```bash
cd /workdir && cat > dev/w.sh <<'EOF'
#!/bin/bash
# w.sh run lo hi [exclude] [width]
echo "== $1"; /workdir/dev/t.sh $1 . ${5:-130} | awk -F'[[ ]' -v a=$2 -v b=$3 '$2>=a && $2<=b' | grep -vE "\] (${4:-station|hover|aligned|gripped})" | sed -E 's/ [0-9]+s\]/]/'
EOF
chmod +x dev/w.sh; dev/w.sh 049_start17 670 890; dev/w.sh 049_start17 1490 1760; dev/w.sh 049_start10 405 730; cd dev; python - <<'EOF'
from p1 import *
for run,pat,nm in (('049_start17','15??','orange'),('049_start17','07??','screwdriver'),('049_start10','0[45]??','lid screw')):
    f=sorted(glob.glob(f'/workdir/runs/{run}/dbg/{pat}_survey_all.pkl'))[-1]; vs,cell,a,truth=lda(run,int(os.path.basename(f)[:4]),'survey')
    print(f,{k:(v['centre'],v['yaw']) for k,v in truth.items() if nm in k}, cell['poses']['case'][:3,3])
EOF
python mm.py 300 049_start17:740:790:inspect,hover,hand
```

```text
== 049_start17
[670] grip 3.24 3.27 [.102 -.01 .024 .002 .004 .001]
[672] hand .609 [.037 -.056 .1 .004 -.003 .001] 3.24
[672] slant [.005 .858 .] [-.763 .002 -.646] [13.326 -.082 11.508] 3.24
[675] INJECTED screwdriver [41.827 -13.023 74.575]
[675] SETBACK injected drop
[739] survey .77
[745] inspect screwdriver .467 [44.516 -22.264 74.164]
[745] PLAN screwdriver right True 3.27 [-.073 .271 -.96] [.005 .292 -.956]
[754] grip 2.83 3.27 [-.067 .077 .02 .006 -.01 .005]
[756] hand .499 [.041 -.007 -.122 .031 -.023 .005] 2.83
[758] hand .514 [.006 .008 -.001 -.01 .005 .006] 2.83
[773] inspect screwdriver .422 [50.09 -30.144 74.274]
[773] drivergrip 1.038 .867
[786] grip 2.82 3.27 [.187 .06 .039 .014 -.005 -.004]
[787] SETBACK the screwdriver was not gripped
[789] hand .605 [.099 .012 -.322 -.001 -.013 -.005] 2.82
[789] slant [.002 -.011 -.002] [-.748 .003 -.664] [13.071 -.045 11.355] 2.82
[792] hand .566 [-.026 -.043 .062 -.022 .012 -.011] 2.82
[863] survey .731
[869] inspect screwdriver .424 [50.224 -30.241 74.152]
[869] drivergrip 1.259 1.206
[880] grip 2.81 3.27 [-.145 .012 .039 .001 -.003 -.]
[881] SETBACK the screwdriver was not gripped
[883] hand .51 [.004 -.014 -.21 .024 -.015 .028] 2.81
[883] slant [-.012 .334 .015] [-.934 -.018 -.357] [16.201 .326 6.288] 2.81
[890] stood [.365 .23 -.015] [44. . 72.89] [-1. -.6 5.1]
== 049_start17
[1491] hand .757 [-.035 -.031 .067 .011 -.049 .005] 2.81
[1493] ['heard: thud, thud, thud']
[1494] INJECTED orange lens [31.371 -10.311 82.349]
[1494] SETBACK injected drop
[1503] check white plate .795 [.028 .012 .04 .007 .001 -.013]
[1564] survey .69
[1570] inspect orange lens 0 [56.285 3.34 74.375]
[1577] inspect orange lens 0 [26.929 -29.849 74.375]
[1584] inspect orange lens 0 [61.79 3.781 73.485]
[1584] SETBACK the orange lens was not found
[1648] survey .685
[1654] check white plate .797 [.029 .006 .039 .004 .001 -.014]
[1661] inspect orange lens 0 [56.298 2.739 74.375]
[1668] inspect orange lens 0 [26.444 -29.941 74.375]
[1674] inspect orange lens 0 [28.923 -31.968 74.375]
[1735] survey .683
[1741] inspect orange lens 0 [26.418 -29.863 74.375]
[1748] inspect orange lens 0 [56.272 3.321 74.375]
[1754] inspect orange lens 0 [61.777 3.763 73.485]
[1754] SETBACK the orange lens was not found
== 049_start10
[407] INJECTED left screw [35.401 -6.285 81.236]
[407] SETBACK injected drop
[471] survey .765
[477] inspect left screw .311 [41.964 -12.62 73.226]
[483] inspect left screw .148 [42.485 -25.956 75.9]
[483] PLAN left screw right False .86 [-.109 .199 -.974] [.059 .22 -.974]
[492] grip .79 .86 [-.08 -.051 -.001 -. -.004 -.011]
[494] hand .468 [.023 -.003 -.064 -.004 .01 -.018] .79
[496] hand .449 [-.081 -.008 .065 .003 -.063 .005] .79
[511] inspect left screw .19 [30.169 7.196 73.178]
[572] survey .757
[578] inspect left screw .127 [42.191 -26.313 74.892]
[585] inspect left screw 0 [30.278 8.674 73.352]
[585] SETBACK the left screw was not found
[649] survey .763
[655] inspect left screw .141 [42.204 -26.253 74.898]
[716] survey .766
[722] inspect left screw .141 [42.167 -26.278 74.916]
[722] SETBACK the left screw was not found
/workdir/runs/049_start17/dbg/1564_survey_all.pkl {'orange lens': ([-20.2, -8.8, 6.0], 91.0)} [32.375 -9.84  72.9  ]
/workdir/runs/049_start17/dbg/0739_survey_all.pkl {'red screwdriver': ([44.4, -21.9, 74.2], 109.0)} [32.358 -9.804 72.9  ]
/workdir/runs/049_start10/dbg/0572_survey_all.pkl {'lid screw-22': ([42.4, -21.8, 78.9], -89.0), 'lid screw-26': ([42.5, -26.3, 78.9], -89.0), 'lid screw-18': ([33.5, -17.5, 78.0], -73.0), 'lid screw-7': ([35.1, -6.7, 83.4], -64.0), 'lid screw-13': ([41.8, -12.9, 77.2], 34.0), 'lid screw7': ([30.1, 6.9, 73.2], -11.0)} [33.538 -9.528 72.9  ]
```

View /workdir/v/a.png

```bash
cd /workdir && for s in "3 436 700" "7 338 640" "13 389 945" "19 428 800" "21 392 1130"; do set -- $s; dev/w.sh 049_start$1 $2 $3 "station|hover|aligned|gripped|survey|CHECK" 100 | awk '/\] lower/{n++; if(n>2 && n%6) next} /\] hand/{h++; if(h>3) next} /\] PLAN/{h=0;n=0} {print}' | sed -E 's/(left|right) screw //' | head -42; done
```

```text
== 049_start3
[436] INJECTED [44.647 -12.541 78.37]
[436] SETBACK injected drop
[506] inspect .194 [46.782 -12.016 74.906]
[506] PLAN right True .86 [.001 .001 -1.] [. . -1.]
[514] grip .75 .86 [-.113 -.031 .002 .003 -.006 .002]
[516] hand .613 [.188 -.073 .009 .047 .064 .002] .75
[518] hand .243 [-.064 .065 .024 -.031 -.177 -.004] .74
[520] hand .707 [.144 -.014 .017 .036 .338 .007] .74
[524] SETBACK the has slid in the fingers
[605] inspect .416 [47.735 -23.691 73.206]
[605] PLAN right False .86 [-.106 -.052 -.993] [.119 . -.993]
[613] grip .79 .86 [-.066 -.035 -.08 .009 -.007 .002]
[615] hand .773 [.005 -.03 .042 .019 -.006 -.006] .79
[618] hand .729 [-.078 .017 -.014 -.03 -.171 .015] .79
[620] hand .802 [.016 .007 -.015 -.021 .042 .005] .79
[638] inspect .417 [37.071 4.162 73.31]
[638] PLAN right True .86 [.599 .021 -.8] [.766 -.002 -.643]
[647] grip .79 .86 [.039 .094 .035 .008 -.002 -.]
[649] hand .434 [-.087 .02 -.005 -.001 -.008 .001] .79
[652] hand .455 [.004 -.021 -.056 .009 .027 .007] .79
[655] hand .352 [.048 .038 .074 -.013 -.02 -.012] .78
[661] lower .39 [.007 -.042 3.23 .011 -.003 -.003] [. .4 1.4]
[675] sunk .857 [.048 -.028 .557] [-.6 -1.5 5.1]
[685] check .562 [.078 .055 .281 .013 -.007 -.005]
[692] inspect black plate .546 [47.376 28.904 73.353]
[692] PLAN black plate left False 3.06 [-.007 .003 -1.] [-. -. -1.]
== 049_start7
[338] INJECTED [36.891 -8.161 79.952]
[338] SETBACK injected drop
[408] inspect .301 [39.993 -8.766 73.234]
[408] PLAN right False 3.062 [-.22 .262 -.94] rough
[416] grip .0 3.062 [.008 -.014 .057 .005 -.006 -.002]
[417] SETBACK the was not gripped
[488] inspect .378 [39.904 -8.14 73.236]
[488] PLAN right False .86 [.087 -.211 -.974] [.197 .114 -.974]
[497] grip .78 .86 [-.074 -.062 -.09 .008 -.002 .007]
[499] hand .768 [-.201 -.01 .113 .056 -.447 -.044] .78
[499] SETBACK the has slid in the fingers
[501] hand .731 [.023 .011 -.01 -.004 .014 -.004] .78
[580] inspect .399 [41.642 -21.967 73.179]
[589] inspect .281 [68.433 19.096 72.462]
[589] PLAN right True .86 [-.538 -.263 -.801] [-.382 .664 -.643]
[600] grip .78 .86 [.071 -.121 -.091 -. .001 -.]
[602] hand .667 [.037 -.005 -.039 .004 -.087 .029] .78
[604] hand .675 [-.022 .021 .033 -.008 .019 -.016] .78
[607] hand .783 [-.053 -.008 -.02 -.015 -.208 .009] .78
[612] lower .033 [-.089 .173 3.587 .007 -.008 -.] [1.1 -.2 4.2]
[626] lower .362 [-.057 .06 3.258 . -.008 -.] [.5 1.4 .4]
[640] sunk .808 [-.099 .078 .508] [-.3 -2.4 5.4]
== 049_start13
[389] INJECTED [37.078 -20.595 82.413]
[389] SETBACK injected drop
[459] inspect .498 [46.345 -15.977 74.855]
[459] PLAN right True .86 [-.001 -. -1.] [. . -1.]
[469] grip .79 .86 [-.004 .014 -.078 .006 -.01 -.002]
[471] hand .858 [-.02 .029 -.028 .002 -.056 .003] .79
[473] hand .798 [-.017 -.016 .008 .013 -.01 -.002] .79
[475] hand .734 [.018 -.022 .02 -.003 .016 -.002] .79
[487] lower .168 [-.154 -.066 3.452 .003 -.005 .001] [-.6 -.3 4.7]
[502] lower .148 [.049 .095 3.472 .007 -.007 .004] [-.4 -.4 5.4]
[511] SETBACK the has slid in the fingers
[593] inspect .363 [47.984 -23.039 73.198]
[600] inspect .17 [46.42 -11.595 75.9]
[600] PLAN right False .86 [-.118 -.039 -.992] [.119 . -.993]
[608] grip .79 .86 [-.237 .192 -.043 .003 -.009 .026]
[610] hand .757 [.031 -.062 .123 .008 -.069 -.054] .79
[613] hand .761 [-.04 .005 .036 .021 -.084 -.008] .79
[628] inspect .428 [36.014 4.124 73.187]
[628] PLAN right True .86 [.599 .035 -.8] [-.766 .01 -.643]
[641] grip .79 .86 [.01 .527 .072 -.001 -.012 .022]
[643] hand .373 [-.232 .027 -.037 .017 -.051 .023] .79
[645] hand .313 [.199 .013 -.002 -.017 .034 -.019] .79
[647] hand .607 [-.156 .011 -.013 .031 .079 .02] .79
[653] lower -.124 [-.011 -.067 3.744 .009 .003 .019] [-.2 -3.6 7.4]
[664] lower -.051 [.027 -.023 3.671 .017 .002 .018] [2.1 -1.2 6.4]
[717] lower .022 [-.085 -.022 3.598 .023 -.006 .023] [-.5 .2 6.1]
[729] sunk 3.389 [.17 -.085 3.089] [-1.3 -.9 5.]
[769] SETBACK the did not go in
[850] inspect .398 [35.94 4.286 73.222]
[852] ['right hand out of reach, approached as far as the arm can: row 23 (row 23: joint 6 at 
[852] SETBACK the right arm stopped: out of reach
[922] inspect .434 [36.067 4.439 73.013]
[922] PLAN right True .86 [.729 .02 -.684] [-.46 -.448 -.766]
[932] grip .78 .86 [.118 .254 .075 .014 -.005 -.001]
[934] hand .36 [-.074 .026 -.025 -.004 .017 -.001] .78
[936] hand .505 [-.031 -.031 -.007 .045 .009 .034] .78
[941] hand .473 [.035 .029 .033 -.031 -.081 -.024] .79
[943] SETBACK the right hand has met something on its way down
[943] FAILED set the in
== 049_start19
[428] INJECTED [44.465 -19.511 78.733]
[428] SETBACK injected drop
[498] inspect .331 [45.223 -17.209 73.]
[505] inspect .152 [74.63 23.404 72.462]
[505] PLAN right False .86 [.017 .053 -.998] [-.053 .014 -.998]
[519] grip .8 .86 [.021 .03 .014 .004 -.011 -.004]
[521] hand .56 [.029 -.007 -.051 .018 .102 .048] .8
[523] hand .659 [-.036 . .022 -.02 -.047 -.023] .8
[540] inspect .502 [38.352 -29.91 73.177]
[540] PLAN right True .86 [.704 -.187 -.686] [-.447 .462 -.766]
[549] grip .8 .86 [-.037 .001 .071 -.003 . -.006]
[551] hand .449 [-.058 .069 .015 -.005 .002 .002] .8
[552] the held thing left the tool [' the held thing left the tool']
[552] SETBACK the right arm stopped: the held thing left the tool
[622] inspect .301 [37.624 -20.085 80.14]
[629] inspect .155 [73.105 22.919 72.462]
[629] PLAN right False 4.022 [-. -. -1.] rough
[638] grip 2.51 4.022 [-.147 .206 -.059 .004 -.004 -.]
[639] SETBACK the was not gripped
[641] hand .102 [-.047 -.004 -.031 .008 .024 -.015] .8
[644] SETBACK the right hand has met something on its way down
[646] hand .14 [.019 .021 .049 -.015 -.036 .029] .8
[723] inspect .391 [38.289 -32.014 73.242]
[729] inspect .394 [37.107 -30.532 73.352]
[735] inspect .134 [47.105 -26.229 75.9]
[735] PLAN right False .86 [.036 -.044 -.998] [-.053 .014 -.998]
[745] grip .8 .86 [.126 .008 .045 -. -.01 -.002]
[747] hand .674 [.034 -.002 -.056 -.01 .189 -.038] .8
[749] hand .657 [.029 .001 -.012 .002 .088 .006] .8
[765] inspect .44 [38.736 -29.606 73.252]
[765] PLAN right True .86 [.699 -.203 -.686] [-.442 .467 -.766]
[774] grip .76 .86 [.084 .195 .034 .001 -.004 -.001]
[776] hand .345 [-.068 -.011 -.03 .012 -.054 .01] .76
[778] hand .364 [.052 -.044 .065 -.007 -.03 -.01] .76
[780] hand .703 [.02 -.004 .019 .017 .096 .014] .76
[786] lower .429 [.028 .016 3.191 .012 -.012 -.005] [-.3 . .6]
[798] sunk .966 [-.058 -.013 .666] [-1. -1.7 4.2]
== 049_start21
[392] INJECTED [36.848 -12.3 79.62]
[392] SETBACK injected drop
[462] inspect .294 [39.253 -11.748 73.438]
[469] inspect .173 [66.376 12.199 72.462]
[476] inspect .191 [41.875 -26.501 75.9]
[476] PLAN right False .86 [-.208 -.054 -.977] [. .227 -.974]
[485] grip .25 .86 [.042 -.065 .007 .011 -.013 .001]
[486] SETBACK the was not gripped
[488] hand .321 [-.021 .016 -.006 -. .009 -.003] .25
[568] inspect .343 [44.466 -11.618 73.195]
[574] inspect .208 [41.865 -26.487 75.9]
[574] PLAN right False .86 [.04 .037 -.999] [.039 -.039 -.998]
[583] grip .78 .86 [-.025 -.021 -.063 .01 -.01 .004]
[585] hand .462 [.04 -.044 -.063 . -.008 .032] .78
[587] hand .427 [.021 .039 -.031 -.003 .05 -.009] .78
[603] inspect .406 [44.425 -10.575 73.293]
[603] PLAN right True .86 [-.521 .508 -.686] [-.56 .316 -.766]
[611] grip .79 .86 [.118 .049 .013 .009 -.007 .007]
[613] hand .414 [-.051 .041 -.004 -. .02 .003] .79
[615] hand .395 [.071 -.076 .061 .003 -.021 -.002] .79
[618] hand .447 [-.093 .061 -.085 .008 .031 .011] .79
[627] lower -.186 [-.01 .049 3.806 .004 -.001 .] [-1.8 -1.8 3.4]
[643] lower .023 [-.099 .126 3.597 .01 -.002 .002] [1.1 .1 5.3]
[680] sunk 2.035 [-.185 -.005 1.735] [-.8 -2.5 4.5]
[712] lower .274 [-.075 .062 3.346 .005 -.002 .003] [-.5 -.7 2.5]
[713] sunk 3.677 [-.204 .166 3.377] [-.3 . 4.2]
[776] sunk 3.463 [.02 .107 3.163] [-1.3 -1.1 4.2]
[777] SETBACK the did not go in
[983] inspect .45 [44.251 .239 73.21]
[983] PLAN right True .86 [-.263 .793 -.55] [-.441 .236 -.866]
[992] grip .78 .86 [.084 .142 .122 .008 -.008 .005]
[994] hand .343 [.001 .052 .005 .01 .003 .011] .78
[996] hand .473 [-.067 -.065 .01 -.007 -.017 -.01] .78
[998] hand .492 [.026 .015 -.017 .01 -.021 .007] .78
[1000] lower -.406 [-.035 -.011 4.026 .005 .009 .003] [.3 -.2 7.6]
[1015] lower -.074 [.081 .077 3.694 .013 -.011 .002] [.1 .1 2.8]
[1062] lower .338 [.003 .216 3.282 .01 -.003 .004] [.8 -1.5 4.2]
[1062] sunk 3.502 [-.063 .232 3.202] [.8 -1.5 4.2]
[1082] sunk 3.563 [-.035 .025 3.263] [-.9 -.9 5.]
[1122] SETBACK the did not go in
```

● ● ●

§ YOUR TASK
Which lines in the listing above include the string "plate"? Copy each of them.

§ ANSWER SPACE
[1503] check white plate .795 [.028 .012 .04 .007 .001 -.013]
[1654] check white plate .797 [.029 .006 .039 .004 .001 -.014]
[692] inspect black plate .546 [47.376 28.904 73.353]
[692] PLAN black plate left False 3.06 [-.007 .003 -1.] [-. -. -1.]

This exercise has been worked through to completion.